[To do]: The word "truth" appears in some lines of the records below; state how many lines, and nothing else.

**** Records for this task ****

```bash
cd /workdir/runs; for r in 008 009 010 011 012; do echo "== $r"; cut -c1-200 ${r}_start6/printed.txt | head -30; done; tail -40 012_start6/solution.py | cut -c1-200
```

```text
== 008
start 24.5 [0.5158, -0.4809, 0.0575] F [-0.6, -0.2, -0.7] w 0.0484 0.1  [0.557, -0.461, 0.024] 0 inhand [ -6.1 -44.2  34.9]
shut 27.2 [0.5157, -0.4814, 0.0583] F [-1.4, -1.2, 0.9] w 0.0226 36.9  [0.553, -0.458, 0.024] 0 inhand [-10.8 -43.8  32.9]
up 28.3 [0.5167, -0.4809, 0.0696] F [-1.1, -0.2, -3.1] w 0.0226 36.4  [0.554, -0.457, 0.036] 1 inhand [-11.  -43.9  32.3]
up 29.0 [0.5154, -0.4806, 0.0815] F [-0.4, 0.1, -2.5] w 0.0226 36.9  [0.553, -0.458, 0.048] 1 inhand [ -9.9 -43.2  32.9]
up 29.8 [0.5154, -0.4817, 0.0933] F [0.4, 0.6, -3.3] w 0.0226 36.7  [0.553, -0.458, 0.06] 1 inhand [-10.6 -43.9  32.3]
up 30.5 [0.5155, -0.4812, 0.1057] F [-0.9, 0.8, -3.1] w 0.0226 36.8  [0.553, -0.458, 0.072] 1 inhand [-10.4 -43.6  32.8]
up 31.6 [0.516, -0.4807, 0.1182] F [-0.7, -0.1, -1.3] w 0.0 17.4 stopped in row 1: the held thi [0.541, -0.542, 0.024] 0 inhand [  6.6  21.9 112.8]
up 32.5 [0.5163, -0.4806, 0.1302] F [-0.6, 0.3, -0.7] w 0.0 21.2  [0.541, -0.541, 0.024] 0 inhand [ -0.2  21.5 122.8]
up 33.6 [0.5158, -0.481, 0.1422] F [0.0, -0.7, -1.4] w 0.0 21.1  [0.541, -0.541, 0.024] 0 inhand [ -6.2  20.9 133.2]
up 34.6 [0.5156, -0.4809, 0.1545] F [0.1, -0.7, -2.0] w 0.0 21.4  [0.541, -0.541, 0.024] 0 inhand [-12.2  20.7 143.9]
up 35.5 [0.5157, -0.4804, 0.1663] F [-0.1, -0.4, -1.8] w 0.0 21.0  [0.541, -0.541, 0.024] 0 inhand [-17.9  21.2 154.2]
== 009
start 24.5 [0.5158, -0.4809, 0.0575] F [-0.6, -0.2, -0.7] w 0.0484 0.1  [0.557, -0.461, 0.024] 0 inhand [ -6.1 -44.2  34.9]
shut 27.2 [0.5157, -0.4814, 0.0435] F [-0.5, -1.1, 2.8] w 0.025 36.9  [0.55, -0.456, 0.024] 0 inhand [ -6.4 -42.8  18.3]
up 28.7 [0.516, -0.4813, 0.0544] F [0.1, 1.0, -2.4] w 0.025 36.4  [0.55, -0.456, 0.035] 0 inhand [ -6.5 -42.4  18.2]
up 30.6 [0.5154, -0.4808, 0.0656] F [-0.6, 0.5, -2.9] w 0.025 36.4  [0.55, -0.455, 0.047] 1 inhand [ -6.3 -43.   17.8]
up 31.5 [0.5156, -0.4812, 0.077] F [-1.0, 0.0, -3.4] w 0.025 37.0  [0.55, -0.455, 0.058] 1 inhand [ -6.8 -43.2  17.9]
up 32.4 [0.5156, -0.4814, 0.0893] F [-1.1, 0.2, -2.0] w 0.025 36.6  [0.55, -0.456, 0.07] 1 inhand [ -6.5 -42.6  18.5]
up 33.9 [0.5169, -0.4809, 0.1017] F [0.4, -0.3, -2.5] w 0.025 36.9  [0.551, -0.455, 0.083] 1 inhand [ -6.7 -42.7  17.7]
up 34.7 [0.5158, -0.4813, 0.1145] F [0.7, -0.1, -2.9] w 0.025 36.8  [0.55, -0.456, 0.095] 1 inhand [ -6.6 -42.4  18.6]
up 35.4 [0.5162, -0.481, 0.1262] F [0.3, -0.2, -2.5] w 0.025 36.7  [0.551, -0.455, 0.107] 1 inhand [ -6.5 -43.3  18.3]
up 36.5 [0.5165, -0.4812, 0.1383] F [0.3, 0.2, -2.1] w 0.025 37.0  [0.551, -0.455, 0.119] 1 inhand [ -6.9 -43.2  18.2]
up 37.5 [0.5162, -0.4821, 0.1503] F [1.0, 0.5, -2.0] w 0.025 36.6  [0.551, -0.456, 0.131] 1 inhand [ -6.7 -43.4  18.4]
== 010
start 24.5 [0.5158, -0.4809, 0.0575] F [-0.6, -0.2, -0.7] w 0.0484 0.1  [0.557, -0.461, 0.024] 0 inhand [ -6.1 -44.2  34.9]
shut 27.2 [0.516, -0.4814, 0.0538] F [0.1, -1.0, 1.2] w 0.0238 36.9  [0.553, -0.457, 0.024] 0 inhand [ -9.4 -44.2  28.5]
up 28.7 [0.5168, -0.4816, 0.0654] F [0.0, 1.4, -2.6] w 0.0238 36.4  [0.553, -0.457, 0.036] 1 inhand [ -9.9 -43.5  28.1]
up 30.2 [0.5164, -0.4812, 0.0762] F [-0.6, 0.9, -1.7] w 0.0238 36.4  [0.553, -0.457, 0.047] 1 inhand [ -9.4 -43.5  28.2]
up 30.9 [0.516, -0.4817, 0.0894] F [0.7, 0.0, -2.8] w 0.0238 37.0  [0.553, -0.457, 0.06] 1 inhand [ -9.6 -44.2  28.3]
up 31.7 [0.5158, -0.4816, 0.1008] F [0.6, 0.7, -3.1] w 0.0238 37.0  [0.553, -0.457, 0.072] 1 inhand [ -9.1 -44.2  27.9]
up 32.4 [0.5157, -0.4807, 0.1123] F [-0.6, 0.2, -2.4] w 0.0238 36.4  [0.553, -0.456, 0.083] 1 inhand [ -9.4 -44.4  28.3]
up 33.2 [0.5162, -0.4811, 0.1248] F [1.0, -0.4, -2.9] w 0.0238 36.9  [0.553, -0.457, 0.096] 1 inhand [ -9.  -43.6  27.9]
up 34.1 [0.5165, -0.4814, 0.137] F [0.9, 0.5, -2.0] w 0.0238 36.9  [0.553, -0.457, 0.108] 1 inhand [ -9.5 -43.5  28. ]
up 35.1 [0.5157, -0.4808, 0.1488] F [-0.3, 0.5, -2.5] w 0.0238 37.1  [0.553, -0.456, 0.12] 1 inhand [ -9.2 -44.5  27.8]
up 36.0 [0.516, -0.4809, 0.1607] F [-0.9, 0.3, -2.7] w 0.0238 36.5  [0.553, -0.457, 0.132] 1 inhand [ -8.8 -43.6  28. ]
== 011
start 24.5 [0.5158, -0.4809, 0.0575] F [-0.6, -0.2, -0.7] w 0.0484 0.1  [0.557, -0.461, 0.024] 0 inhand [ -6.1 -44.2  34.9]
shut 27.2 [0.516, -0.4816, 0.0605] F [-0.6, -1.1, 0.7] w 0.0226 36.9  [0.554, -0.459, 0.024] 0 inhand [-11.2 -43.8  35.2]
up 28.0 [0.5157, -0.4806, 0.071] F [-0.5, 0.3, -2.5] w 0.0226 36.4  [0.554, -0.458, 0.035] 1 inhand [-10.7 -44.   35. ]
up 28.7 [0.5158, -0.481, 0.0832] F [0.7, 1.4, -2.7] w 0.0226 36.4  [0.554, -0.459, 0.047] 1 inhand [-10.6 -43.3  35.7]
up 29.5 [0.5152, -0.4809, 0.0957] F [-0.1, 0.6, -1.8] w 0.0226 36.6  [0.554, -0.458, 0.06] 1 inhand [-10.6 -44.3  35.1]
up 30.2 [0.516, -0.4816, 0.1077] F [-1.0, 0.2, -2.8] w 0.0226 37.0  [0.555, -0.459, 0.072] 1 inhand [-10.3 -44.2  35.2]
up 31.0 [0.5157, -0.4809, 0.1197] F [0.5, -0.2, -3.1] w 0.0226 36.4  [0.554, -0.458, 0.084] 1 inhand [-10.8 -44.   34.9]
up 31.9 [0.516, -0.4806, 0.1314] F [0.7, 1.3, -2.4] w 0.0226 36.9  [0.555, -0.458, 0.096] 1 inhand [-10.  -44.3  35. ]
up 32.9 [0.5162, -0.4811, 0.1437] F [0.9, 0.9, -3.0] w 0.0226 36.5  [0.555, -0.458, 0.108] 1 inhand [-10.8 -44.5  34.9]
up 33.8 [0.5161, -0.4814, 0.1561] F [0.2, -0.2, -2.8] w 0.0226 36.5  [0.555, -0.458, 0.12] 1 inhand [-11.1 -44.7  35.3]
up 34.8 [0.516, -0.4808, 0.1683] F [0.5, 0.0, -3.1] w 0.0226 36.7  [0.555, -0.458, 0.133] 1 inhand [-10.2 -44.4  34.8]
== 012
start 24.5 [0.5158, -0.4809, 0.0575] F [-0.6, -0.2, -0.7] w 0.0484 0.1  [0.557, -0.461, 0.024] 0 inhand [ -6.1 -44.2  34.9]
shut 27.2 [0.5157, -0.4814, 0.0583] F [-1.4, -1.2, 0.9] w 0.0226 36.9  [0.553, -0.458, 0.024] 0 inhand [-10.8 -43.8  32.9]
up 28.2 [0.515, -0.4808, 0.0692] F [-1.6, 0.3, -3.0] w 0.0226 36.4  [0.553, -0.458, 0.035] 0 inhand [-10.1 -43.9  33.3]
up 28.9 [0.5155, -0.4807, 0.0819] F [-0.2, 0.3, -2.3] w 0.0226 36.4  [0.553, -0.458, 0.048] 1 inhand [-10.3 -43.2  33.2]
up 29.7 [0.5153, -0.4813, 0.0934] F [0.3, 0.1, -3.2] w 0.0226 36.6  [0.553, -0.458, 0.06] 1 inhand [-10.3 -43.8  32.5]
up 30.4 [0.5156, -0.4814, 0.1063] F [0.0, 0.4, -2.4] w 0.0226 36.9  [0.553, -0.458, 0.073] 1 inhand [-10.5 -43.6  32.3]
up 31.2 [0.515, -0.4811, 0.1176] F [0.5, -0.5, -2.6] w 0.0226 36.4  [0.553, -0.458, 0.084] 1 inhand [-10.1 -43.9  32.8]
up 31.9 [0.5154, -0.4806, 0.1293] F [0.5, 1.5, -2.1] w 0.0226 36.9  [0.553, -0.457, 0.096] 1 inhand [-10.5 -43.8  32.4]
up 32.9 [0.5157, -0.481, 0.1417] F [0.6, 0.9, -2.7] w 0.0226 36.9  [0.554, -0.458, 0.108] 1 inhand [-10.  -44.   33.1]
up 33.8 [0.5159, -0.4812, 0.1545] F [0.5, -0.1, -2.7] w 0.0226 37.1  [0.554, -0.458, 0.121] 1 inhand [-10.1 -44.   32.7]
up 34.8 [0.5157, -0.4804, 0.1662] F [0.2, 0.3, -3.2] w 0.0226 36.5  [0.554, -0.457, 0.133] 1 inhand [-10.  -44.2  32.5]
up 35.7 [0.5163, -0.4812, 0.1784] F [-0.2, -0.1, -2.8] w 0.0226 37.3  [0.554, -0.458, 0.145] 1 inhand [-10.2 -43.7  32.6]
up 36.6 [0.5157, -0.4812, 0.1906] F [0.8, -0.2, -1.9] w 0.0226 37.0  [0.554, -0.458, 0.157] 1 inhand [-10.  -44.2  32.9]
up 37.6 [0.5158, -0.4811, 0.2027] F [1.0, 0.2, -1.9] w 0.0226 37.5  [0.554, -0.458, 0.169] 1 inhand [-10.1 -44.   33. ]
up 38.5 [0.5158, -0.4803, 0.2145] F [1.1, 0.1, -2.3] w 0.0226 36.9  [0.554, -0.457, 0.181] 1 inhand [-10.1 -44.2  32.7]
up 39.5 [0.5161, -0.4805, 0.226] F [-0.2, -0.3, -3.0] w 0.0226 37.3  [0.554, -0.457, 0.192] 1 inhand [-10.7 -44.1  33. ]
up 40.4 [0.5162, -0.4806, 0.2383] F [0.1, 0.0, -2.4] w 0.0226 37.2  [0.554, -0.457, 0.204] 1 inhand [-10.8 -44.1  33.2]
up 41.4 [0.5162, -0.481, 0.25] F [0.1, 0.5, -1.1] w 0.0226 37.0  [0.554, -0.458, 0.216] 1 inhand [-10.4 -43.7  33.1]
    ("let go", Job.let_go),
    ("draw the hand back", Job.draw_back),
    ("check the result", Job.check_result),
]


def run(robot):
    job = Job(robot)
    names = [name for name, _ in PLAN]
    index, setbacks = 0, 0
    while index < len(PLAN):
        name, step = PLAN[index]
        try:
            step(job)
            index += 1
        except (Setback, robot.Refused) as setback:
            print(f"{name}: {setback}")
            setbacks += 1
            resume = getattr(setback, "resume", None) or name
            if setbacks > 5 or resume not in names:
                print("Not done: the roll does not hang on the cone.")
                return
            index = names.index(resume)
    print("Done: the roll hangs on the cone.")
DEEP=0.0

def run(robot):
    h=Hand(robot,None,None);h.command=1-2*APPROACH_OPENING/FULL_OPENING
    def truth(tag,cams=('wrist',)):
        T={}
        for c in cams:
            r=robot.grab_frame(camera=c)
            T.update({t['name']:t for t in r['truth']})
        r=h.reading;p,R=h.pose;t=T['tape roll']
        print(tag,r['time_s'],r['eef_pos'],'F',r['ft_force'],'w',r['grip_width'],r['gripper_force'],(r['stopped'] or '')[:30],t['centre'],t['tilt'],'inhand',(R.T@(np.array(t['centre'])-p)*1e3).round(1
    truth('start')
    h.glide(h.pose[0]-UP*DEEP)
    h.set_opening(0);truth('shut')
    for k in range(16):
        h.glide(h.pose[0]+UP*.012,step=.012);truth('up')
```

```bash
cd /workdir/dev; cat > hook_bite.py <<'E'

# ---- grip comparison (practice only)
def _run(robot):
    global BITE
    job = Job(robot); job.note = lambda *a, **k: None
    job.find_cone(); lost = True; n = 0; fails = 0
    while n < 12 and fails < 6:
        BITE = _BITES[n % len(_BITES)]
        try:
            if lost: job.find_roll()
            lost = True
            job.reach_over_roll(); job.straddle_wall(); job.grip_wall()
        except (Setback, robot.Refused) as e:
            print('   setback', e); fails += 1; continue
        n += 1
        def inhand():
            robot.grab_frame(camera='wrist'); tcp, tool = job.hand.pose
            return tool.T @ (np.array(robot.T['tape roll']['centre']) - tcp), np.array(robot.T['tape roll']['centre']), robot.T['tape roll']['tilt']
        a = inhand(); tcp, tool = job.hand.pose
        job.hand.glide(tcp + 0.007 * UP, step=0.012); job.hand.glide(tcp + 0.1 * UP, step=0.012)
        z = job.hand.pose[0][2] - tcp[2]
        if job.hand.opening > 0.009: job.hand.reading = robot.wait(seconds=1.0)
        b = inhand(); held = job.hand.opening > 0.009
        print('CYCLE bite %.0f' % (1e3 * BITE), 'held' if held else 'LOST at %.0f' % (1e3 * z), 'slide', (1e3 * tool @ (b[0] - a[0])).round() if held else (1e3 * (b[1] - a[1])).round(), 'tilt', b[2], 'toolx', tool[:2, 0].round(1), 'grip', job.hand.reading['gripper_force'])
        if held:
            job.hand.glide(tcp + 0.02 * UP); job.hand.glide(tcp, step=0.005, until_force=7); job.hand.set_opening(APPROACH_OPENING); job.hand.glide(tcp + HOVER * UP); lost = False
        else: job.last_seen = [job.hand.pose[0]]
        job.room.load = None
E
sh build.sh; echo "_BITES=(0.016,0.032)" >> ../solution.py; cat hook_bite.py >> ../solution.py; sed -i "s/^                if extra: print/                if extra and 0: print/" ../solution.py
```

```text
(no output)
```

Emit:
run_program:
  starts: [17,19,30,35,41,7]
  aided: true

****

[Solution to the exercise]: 5